Debbie had dumped him. He hadn’t seen that one coming. Although now he thought about it, he wondered if he should have.

 

The envelope with his name on it was still there, unopened, on the floor next to the TV. He didn’t think he’d bother reading it. He had no interest in a litany of his shortcomings.

 

Marvel smoked for a bit and brooded. Then he remembered the small beeping noise that had alerted him to Ang Nu’s presence in the skip yesterday.

 

He leaned out of the chair and fumbled around on the floor for the phone.

 

He pressed the Dial key. That was the beep he’d heard.

 

He pressed the Stop key. It was the same sound.

 

Marvel took a long drag on his cigarette and thought about things.

 

Ang Nu had called somebody.
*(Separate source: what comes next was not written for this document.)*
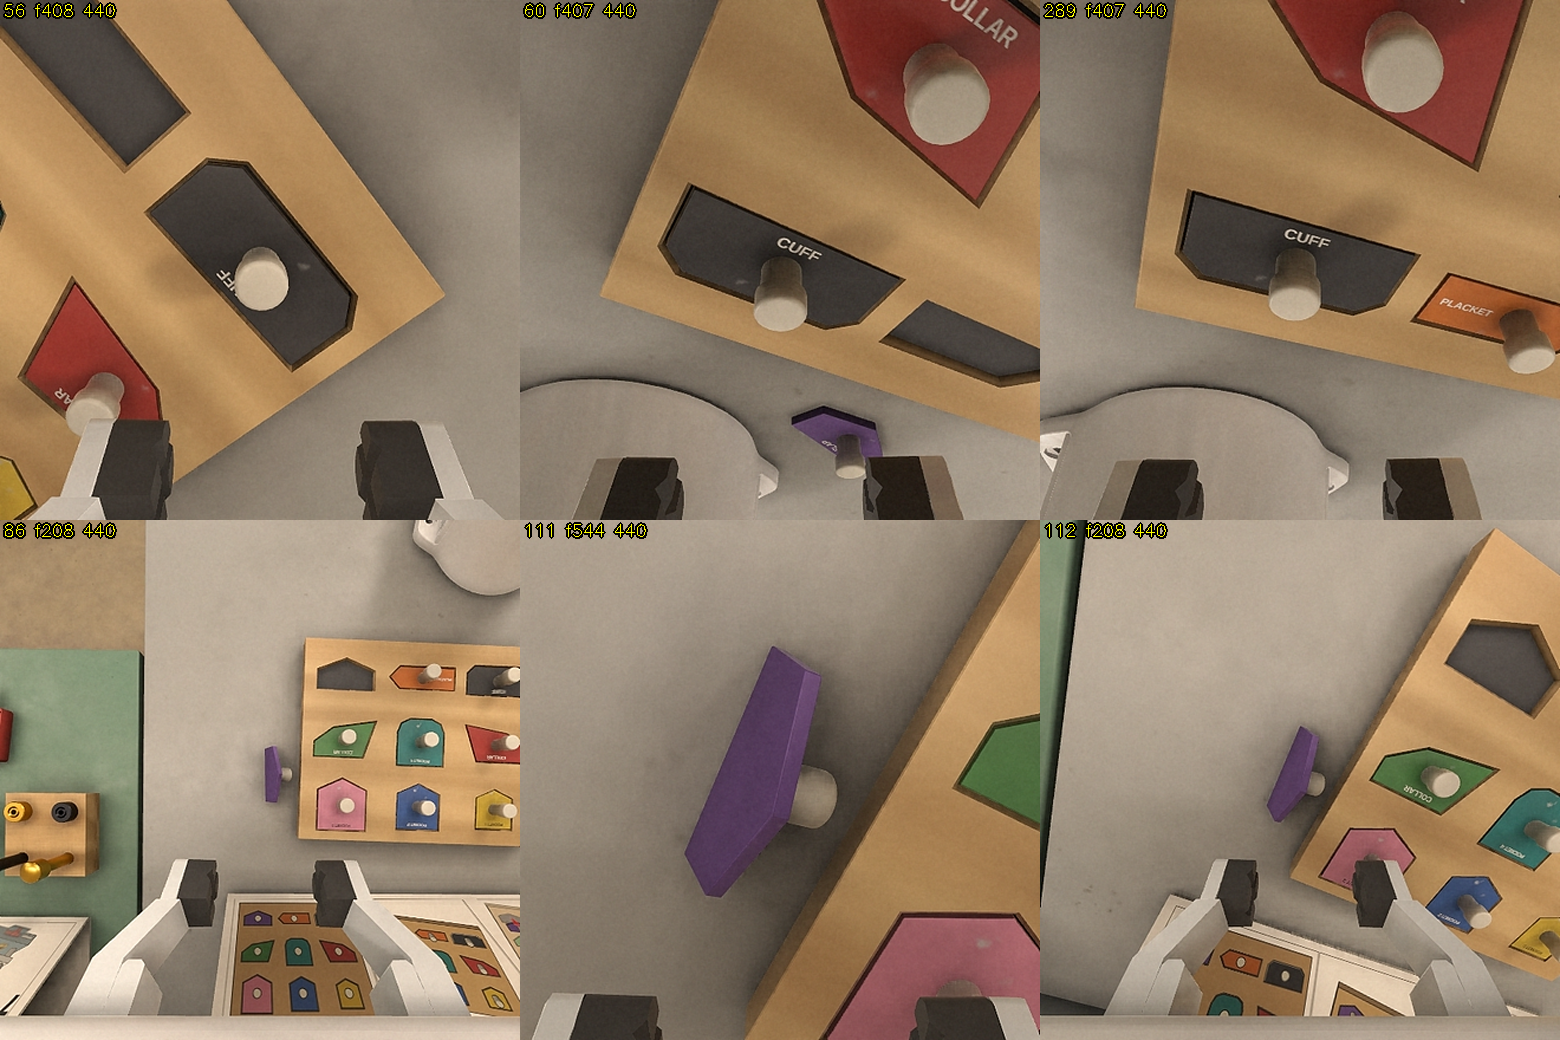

While he was crouched in a skip filled with toys and crayons and old powder paints, being chased by the police, the boy had made a phone call. All Marvel had heard was him pressing the key to end it.

 

Who the hell did he call? He had no family. And if he’d had friends, Marvel imagined he’d have been living with them instead of in that tiny shithole of a workshop kitchen.

 

Who would someone like Ang Nu call in his hour of need? A solicitor? A taxi? A hit man?

 

He pressed the Dial key again and peered at the screen to read the last number dialled. Marvel had to hold the phone further away and pull his head back on his shoulders to read the landline number, but it meant nothing to him.